We also remember Larry Summers in 2008 with his "Timely, Targeted and Temporary."  That used to
promote the Bush stimulus, which turned out to be ineffective tax cuts.  We remember Larry Summers as Obama's point man on the economy.  Came in with the $700 billion ARRA, again canted to tax cuts, some of them completely useless, those to the corporate sector.  And there is the point.  Paul Krugman made it best.  This was too small, to timid, too insubstantial.  It did create economic activity.  Look at the chart of GDP.  But it was not enough to cover the gaffe of predicting an immediate return to lower unemployment.  Consequently it has been characterized as not working at all.

That is what Krugman is doing.  If his plan were enacted, it would stem the bleeding, but would not lead to recovery.  There is the enormous private debt, the balance sheet recession, as Richard Koo calls it, that is not touched, except with the feather of a few jobs for firemen and policemen and teachers.  We called for principle write-down in 2008, along with others.  But those mortgages were buried under the securitization debacle.  Absent some program to reduce the enormous private debt, now around 250% of GDP, we are in for a long slog.  So we can give the banks their pound of flesh.  If not write-down, maybe just refinancing at the banks' rate, zero percent.  Certainly Corporate American has benefited from refinancing.  Inasmuch as they need to, with all that cash.

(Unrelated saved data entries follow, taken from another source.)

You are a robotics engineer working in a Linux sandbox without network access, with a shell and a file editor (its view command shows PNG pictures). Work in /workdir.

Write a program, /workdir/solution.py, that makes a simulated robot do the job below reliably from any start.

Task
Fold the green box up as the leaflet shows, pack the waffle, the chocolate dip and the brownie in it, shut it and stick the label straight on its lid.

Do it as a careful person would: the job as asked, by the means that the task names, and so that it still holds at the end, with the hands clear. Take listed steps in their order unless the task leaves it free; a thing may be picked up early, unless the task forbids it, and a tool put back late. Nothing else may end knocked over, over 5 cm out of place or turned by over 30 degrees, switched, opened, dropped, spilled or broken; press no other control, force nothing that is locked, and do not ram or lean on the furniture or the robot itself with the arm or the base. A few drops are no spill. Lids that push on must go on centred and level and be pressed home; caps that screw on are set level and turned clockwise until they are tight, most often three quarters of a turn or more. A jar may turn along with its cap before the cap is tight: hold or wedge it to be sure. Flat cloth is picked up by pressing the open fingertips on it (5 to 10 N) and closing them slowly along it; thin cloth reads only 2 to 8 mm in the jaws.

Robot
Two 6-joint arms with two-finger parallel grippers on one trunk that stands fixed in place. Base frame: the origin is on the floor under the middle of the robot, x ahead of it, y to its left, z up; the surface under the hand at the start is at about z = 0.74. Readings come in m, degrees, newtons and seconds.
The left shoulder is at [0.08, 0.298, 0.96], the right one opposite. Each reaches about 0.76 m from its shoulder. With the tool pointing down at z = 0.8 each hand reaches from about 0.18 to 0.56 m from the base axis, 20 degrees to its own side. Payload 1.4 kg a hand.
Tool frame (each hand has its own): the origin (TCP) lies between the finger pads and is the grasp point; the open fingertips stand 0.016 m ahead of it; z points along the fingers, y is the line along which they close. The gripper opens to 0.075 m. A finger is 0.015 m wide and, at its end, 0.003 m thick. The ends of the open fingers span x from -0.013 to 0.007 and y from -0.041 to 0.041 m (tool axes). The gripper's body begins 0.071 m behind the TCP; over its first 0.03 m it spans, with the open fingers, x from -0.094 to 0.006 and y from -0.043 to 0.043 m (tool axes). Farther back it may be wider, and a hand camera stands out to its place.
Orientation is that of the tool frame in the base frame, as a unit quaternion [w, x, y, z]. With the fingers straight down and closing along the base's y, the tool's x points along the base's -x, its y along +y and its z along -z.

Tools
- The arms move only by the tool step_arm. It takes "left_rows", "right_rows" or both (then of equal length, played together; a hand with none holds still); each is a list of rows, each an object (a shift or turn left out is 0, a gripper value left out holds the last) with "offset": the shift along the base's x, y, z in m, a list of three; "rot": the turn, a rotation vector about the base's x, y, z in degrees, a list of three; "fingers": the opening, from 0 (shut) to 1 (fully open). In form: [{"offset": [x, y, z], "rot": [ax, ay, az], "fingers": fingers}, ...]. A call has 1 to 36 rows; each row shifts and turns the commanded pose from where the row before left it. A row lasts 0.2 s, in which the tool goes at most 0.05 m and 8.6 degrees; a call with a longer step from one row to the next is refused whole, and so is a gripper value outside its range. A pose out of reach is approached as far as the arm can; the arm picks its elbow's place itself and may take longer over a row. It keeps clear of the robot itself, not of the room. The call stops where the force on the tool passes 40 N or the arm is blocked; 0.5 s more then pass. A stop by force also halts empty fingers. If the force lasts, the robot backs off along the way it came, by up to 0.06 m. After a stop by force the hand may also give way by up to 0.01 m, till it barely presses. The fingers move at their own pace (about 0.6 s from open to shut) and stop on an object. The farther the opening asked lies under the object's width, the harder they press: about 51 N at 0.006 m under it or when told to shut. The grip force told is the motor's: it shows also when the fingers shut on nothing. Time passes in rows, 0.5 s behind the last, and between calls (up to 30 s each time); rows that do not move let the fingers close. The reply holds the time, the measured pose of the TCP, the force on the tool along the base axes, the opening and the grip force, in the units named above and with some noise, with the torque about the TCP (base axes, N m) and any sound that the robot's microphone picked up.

And there is no impetus for real investment. 

We have work that needs to be done, infrastructure, education, climate change avoidance and mitigation.  There are millions of jobs doing things that need to be done.  We have the people to do them.  This is a long-term investment in public goods.  It is not a short-term fix so we can buy more iPods built in China.  We have made the financial sector primary, when it is secondary.  Why?  Of course, because they control the policy levers.

But the point is, What would happen if Krugman's program were enacted.  No real investment is forthcoming from the private sector, no matter how low the interest rate goes.  Our contention is that capital goods -- the actual machinery and facilities -- are deflating in value even as we speak.  Otherwise corporations would be investing.  The zero bound would have to be violated by ten percent, and who thinks a ten percent subsidy would lead Corporate America to do useful things.  Would it lead to a rebound in the housing market?  Hard to believe any sub-zero money would ever find its way to that sector, given the miserable history so far.

Krugman cites Joe Stiglitz as a fellow in the band of brothers who got it right.  Stiglitz does not imagine a one-time pop of any amount will lead us out.  Stiglitz is on-board with climate change investment.  Paul Krugman is no Joe Stiglitz.

Stiglitz is one of the economists featured in our book, Demand Side Economics, out very soon in final form and available now in rush version at DemandSideBooks.com in any one of a number of print and electronic formats.  Another is James K. Galbraith, who kindly reviewed his part with approval.  Quote, I just spent an hour or so reading with great pleasure"

Tickles my happy bone.

He also gave us some precious anecdotes on Leon Keyserling, in his later years,

 "I remember Bruce Bartlett telling me years ago how much the Republicans hated him and it was easy to see why. He would trawl through the Rayburn building with his typewritten articles and hand-done charts, relentless and determined."

We may have to do a biography of Keyserling one day.